何度も何度も攻撃的を受けている間に、二人はどうにか突破口を見いだした。やられっぱなしの二人が、ようやく反撃を開始するようだ。

 

 

 

 

 

 

 

 

 

 

 

 

 

 

 

 

 

ファントム『フフフ、一筋縄では希望は決して掴みとれないよ……セキュリティ用召喚獣【セブンスター】は一体一体が特別にカスタマイズされた個体、他の有象無象の自律型召喚獣とは次元が違うのだよ』




和真「いやぁ、バトル一色だったなオイ。
……俺も混ざりたかった」

徹「安定のバトルジャンキー振りなようで安心したよ。

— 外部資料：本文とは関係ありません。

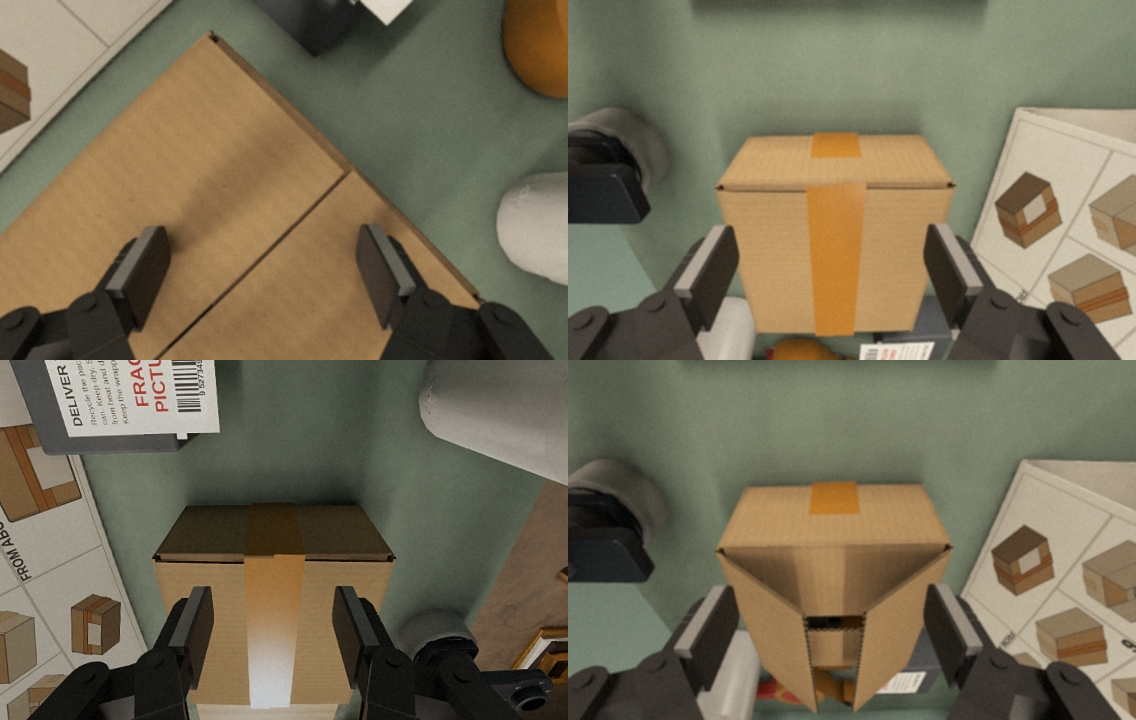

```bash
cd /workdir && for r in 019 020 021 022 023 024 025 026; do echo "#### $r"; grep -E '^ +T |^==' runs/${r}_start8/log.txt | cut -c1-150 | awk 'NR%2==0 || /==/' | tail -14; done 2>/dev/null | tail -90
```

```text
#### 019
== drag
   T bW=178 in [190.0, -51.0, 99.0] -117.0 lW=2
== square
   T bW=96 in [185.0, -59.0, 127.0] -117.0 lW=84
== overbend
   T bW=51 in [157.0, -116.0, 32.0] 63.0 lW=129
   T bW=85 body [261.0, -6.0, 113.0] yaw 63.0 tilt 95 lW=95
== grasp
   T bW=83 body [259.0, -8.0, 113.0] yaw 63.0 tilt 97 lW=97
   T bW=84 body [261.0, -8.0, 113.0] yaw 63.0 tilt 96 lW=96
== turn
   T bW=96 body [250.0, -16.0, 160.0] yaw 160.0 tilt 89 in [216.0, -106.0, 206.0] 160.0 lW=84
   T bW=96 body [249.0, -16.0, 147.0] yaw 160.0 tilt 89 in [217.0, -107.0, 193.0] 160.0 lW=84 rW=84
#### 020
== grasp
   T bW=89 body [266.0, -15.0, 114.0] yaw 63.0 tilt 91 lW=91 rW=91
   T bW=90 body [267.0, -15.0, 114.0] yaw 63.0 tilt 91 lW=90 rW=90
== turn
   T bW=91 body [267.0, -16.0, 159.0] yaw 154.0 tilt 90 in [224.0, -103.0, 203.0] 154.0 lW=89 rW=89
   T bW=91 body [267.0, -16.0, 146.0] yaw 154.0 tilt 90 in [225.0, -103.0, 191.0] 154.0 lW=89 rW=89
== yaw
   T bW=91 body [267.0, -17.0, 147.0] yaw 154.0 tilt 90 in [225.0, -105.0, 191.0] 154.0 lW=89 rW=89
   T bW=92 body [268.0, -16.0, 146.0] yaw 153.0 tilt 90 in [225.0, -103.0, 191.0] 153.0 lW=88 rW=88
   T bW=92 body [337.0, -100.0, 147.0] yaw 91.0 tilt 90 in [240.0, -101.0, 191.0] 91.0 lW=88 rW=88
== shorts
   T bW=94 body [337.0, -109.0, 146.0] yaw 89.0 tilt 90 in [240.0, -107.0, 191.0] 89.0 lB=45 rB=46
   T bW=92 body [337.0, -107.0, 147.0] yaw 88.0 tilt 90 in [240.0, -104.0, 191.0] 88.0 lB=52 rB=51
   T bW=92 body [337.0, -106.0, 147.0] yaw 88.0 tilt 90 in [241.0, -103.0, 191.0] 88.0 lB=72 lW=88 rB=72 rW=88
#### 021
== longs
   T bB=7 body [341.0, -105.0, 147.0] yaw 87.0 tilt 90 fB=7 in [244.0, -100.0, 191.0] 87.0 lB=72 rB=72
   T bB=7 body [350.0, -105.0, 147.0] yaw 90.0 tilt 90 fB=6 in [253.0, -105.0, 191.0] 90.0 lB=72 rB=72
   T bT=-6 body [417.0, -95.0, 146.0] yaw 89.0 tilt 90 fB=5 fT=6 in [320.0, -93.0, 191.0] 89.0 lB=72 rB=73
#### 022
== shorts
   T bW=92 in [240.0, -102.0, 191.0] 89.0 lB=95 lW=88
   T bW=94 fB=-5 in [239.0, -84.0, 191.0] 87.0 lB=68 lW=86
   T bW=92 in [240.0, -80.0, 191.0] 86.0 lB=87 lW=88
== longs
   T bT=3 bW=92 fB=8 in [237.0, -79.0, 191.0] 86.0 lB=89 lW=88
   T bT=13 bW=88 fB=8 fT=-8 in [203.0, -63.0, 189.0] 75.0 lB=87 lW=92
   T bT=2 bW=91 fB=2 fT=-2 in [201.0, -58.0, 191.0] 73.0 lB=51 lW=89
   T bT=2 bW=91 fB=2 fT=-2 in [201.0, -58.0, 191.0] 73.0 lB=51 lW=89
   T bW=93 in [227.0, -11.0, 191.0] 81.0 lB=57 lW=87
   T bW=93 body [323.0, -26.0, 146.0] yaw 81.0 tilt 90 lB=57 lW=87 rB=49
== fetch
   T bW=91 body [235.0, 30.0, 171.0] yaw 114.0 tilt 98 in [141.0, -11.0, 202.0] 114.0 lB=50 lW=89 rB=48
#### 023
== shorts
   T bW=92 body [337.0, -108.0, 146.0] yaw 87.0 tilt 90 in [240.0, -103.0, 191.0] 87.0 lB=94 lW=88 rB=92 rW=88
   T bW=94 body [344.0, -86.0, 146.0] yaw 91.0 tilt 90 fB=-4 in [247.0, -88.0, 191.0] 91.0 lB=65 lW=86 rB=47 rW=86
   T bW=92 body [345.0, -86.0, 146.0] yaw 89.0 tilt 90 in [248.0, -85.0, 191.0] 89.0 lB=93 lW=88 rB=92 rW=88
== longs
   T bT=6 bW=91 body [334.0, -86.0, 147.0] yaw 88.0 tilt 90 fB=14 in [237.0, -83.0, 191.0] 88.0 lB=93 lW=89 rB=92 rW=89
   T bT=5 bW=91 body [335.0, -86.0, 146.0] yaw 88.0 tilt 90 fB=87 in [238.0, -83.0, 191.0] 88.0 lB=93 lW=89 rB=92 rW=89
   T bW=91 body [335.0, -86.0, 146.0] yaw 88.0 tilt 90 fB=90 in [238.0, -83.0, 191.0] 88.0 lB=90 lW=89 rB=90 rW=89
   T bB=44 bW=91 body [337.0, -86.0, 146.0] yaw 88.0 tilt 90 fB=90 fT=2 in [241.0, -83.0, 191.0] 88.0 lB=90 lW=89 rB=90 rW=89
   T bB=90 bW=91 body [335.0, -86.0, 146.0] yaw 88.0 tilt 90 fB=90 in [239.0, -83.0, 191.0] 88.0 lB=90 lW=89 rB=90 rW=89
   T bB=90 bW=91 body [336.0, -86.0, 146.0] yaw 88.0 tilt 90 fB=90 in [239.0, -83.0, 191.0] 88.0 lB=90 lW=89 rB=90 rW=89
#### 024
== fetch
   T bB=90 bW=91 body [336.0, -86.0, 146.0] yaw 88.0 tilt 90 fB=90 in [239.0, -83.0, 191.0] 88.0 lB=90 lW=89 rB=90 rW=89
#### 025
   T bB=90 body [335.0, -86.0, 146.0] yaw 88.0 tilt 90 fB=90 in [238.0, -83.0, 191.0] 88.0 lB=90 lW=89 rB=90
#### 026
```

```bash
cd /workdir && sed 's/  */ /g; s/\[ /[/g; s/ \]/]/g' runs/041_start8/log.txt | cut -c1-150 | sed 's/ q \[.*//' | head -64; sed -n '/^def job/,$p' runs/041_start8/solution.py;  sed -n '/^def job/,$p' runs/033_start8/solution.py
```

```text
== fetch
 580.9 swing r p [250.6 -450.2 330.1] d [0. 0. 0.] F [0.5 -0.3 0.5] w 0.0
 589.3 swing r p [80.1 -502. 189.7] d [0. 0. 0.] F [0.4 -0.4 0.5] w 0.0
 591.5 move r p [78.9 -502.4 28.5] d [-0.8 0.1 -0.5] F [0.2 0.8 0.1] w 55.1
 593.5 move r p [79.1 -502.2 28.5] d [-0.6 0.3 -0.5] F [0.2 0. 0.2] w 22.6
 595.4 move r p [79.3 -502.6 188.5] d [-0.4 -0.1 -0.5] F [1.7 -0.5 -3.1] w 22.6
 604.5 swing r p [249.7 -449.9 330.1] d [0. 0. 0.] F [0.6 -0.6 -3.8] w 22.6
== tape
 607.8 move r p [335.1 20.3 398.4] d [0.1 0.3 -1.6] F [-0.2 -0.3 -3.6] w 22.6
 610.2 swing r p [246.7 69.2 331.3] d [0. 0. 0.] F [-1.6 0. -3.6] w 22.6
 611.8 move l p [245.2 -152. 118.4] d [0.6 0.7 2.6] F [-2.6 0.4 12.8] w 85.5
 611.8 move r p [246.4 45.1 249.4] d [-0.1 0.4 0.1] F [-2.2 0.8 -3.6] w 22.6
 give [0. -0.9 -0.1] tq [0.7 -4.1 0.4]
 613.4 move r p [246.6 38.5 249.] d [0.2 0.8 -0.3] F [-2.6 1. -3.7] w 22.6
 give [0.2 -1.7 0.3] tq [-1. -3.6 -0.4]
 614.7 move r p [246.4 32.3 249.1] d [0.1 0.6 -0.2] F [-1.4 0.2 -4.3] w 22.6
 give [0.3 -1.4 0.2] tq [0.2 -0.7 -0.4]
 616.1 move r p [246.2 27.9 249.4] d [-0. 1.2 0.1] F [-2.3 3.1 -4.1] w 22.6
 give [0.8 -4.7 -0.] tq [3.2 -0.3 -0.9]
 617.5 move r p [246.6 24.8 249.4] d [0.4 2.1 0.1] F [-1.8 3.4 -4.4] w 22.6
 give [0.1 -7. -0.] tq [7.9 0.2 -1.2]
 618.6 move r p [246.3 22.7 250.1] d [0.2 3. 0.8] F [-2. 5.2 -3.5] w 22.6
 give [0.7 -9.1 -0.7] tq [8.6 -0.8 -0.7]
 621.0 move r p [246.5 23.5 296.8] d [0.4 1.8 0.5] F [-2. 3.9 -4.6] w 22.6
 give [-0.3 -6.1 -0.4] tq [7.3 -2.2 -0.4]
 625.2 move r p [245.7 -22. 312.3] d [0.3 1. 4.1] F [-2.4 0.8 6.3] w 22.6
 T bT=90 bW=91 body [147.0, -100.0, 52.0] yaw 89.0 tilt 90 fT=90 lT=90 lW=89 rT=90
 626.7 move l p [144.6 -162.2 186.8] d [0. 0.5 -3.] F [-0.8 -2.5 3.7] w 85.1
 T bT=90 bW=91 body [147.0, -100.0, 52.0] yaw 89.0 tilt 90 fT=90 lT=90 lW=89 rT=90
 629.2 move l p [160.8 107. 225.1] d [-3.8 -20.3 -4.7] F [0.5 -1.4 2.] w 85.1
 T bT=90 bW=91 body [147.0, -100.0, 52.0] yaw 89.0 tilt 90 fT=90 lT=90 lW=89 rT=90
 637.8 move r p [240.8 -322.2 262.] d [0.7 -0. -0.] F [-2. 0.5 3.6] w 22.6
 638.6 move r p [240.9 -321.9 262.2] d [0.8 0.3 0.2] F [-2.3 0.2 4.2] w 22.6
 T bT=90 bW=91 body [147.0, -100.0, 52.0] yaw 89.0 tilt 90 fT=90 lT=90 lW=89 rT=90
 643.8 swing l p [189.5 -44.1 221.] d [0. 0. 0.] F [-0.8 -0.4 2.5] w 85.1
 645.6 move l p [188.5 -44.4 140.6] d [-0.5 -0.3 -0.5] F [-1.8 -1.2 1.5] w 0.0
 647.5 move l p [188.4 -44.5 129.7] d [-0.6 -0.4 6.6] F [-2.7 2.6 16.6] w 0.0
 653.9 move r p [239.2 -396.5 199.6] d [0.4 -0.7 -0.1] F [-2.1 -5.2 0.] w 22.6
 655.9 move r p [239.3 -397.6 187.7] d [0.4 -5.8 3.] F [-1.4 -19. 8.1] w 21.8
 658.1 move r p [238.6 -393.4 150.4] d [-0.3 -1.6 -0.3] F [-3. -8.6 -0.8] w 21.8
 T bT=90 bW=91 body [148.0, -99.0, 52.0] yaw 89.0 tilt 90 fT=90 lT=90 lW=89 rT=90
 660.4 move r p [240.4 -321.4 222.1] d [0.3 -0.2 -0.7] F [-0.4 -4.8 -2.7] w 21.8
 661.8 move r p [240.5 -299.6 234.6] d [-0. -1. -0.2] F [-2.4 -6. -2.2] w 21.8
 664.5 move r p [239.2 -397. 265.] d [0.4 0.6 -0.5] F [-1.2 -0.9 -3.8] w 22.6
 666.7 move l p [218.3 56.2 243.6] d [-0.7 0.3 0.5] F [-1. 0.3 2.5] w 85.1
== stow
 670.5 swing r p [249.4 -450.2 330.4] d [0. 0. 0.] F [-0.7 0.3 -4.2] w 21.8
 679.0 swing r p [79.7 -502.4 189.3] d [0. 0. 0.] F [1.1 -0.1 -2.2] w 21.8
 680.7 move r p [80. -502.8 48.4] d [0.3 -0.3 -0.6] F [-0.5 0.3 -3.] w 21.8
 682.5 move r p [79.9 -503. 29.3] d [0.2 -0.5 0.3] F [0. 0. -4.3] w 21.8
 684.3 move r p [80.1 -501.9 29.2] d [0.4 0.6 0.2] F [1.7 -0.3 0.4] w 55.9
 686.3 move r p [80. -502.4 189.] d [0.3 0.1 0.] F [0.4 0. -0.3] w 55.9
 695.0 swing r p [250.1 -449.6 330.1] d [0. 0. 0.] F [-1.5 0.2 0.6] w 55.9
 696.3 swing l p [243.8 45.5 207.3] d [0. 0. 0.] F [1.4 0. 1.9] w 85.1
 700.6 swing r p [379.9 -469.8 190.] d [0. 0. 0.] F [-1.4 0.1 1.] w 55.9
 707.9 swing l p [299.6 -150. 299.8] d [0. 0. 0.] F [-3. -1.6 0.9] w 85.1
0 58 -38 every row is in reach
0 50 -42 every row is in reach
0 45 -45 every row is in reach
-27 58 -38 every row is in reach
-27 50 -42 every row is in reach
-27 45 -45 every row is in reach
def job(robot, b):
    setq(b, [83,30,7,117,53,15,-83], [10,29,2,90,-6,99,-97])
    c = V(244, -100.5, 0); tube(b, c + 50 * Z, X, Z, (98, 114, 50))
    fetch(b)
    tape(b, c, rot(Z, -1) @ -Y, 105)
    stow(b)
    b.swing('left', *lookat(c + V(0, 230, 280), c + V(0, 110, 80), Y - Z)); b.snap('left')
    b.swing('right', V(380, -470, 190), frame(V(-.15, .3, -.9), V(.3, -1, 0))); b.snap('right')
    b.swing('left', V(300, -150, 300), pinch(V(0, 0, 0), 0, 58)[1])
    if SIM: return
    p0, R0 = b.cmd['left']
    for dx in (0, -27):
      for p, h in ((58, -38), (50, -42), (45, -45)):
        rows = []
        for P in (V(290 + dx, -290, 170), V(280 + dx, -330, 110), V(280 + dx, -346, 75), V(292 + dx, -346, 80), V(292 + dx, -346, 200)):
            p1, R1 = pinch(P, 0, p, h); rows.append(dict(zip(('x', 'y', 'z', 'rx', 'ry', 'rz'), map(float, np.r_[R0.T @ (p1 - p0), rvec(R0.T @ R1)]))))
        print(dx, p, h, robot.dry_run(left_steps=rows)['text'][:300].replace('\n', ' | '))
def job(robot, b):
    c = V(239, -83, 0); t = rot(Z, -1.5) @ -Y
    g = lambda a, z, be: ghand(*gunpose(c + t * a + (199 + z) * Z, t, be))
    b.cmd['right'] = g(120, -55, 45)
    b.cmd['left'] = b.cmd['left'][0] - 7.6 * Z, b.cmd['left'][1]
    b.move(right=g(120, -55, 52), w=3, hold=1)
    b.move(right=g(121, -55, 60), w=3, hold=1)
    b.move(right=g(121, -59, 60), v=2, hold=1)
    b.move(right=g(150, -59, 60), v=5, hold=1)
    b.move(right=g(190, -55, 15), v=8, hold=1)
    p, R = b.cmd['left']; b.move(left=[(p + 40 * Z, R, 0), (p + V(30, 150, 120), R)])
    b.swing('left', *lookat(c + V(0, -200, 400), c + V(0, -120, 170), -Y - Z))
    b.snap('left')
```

ではせっかくだから本編で猛威を奮っている【セブンスター】のスペックを公開するよ」

①Gradius
点数……8000点
解説……特殊能力は持たないものの、点数やパワー、スピード、耐久力などの基本能力は7体の中で突出している。戦闘力は文句なしにナンバーワン。

②Gluttony
点数……4000点
解説……与えたダメージ分だけ点数を増加させることができる。最大の弱点は手足が無いためその場から動けないこと。

③Quiksilver
点数……5000点
解説……固体から液体、液体から固体へ状態を変化させることができる。液体になっている間は打撃攻撃を一切受け付けないが、逆に相手に攻撃することもできない。スライムだけに体を分離させたりもできるらしい。

④Guardian
点数……3000点
解説……次から次へと身を守る壁を作り出すことができる。攻撃力は皆無だが、全力で守りに入ったこいつを突破することは極めて困難である。

⑤Invader
点数……3000
効果……召喚獣としての戦闘力は七体中ぶっちぎりの最弱。しかし実はこの固体はコンピューターウィルスと召喚獣の複合体であり、メインコンピューターにハッキングしてフィールドを展開したのも、教師のフィールド展開及び召喚を制限しているのもこいつの能力である。

⑥Wivern
点数……4500
効果……見たまんま、ドラゴンっぽいことはだいたいできる。しかしワイバーン(飛竜)のくせに何故か空は飛ばない。

⑦Ripper
点数……4500
効果……体のどこからでも刃物を出したり投擲したりできる。ついでにスピードだけはGradiusに匹敵する。